CóLERA
ONU aponta avanços no combate à cólera em Angola
29/07/2026 09h12
Luanda - Mais de 3,6 milhões de pessoas foram vacinadas contra a cólera, em três campanhas de vacinação oral, realizadas em 2025, segundo um relatório da Organização das Nações Unidas (ONU), em Angola.
De acordo com o documento apresentado esta terça-feira, em Luanda, a ONU destaca que o número de pessoas alcançadas permitiu reduzir substancialmente o risco de transmissão, em áreas de alto risco.
Segundo o relatório, que elogia progressos na saúde pública do país, em 2025, com o apoio da ONU, a taxa de letalidade caiu de 6,9 por cento, no início de Janeiro do ano passado, para 2,4 por cento, em Dezembro do mesmo ano.
A resposta à cólera apoiada pela ONU permitiu igualmente a distribuição de 4,2 toneladas de hipoclorito de cálcio e 25 mil 850 kits familiares para combater a doença.
O acesso a água potável foi restabelecido para quase 25 mil pessoas, através da reabilitação de 14 sistemas de abastecimento.
Um total de 14,35 milhões de doses de vacina contra a poliomielite foi distribuído em duas campanhas de vacinação contra a doença para manter a imunidade da população.
Por seu lado, a campanha nacional de vacinação contra o HPV alcançou 1,28 milhões de adolescentes do sexo feminino, com idades entre os 09 e 12 anos, e coloca Angola como uma referência regional para a eliminação do cancro do colo do útero.
Os progressos na saúde materno-infantil foram igualmente destacado no relatório da ONU, que cita como exemplo a mortalidade neonatal, que diminuiu de 24 para 16 por cada mil nados vivos.
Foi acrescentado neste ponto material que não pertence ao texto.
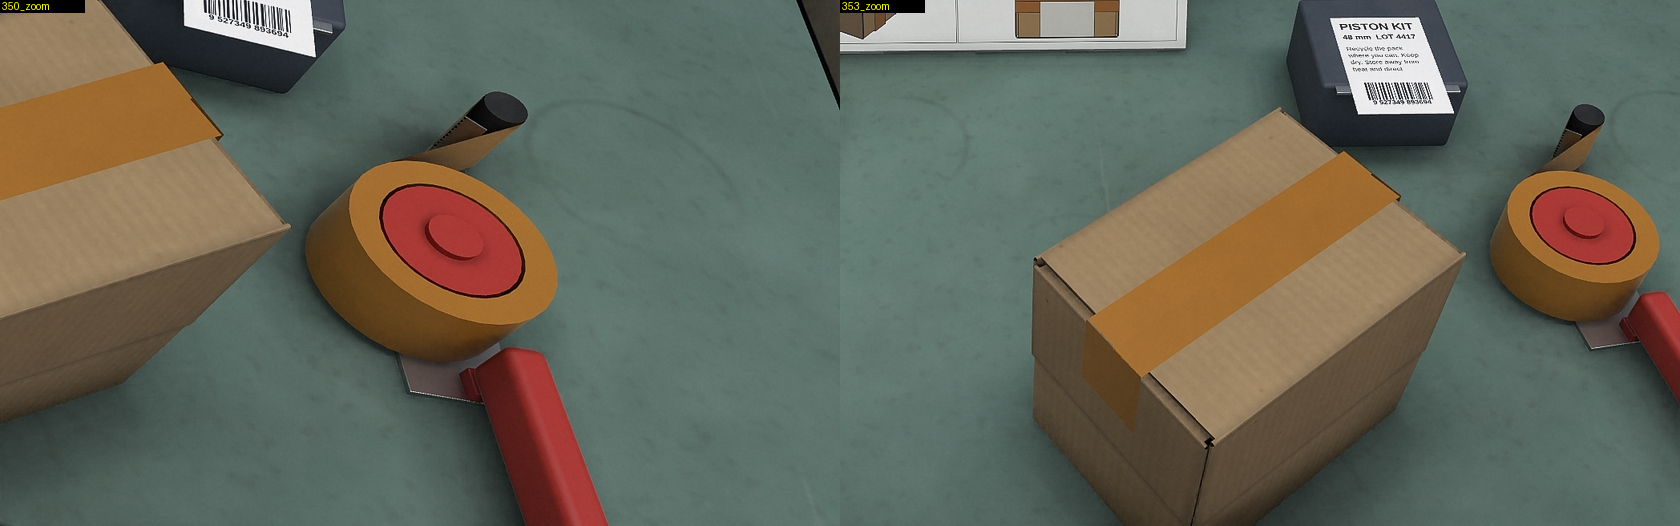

A mortalidade materna baixou de 239 para 170 por cada 100 mil nados vivos, entre os anos 2015-2016 e 2023-2024.
De acordo com o relatório, estas melhorias foram impulsionadas pelo apoio da ONU no reforço dos cuidados de saúde primários, actualização dos protocolos clínicos, melhoria do acesso a serviços de qualidade e formação da força de trabalho.
A ONU apoiou o desenvolvimento da caderneta de Saúde Materno-Infantil em braille, ampliando o acesso para mulheres com deficiência visual, além da impressão dessas cadernetas para mulheres grávidas em províncias rurais.
Além disso, 200 profissionais de saúde, entre enfermeiros e médicos, receberam formação em cuidados neonatais.